Rangel Alves da Costa*
O brasileiro empobrecido, assalariado,
morador de periferia, a cada dia vive um dia daqueles. E todos os dias. É, ao
mesmo tempo, o Ulisses de James Joyce, o Hércules mitológico, o trabalhador da
música Construção, de Chico Buarque. Realmente, tudo dia ele faz tudo sempre
igual, num padecimento que só Deus sabe, num sofrimento que só ele suporta.
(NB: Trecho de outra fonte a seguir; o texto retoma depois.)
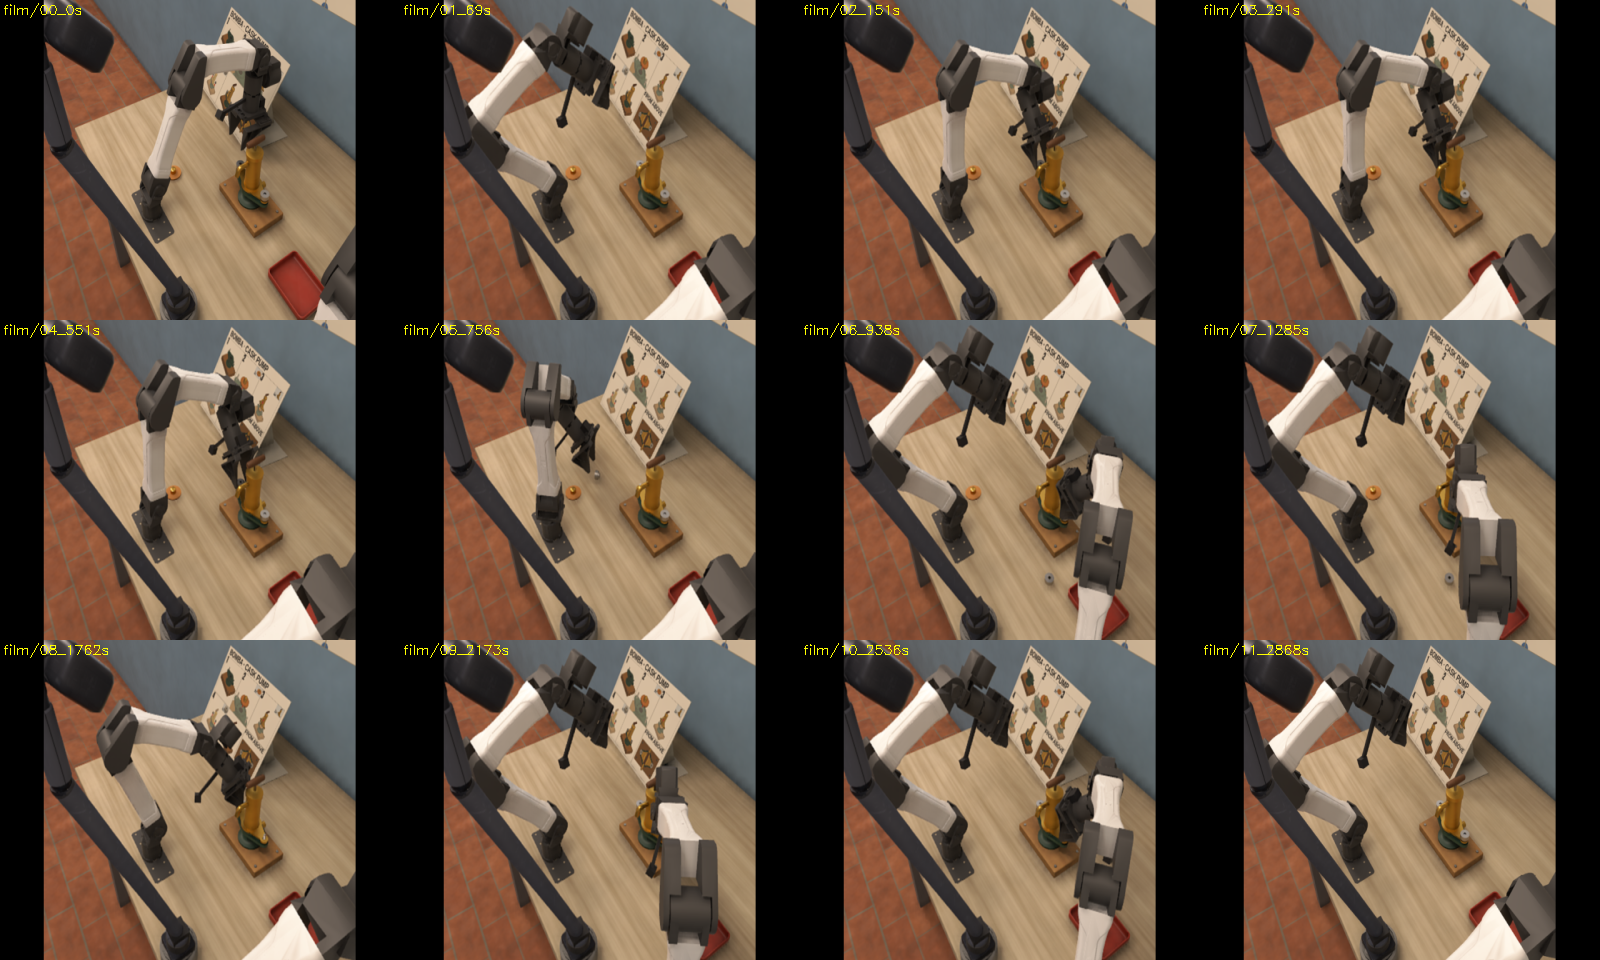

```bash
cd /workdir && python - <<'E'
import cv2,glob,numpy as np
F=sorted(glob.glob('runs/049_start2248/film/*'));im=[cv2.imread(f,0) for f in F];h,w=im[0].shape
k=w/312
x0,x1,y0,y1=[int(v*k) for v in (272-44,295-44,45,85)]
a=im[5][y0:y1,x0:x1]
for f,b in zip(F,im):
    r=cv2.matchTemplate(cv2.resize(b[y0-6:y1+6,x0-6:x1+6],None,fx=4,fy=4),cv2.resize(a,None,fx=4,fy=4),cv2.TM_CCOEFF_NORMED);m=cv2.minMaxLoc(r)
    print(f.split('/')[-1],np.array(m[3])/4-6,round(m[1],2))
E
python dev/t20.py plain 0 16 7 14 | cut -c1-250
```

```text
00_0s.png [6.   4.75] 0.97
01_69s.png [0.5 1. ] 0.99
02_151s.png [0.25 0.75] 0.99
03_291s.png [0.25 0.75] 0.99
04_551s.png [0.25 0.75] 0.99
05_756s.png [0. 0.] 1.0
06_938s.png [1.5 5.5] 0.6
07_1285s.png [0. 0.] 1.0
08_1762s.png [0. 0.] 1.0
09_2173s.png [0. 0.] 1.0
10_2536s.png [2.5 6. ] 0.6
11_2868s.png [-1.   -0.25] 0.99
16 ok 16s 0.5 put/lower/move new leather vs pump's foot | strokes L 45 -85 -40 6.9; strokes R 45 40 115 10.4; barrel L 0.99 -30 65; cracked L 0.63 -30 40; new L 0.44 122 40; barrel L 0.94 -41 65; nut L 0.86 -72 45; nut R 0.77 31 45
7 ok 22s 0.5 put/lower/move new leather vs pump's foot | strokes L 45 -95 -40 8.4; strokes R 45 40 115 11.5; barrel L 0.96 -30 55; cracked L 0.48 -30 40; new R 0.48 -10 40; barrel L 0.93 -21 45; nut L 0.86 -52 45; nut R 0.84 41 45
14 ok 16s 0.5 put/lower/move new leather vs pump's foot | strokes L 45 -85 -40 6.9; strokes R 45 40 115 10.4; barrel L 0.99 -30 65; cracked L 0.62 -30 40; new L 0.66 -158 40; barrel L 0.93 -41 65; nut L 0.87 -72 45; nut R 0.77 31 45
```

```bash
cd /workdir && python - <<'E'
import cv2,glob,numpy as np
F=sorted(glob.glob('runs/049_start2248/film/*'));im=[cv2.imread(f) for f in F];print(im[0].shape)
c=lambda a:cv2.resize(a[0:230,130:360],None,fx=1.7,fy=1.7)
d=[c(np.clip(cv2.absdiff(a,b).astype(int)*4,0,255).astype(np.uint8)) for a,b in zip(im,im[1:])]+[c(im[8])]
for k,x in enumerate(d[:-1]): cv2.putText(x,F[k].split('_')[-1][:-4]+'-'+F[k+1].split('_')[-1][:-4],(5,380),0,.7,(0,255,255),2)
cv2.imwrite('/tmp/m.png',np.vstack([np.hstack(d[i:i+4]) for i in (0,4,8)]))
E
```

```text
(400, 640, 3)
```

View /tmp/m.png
Chega já depois das dez e após duas estações de trem, ou sei lá quantos ônibus
até próximo à sua casa. Todo cansado, estropiado, mal tem tempo de tomar um
banho, apreciar uma janta e conversar com a família. Geralmente não tem
conversa, mas apenas reclamação da esposa. Dinheiro, dinheiro, dinheiro, mas
ela bem sabe que não tem. As contas estão atrasadas, a dispensa vazia, já
faltando quase tudo. E ainda começo de mês. Nem tempo de tomar uma cachaça tem.
Antes da meia-noite já está roncando para acordar em seguida. Três da madrugada,
bem no instante em que a esposa se aproxima querendo um dengo, já tem de pular
da cama. Vai jogar água no corpo, tomar uma xícara de café com pão dormido,
embrulhar a marmita e abrir a porta. Olha de lado a outro por medo da
bandidagem. E sai quase correndo até a estação. O apito, o trem, o trampo. Mais
outro trem, mais outro aperto, mais a mesmice de sempre. Todo mundo com cara de
sono, mas tendo que ir. Pula já em cima da hora. Precisa bater o ponto ou o
salário diminui ainda mais. Então começa a lide do dia. Bate, sacode, levanta,
se esforça. Uma dor danada nos quartos, mas ninguém sequer oferece um remédio.
O suor desce-lhe, castiga, mas tem de lutar. E assim até o final do dia. E
novamente o retorno, ou a folga para retornar, num infinito retornar. E sempre.
Sobre o salário, é melhor nem citar quanto ganha.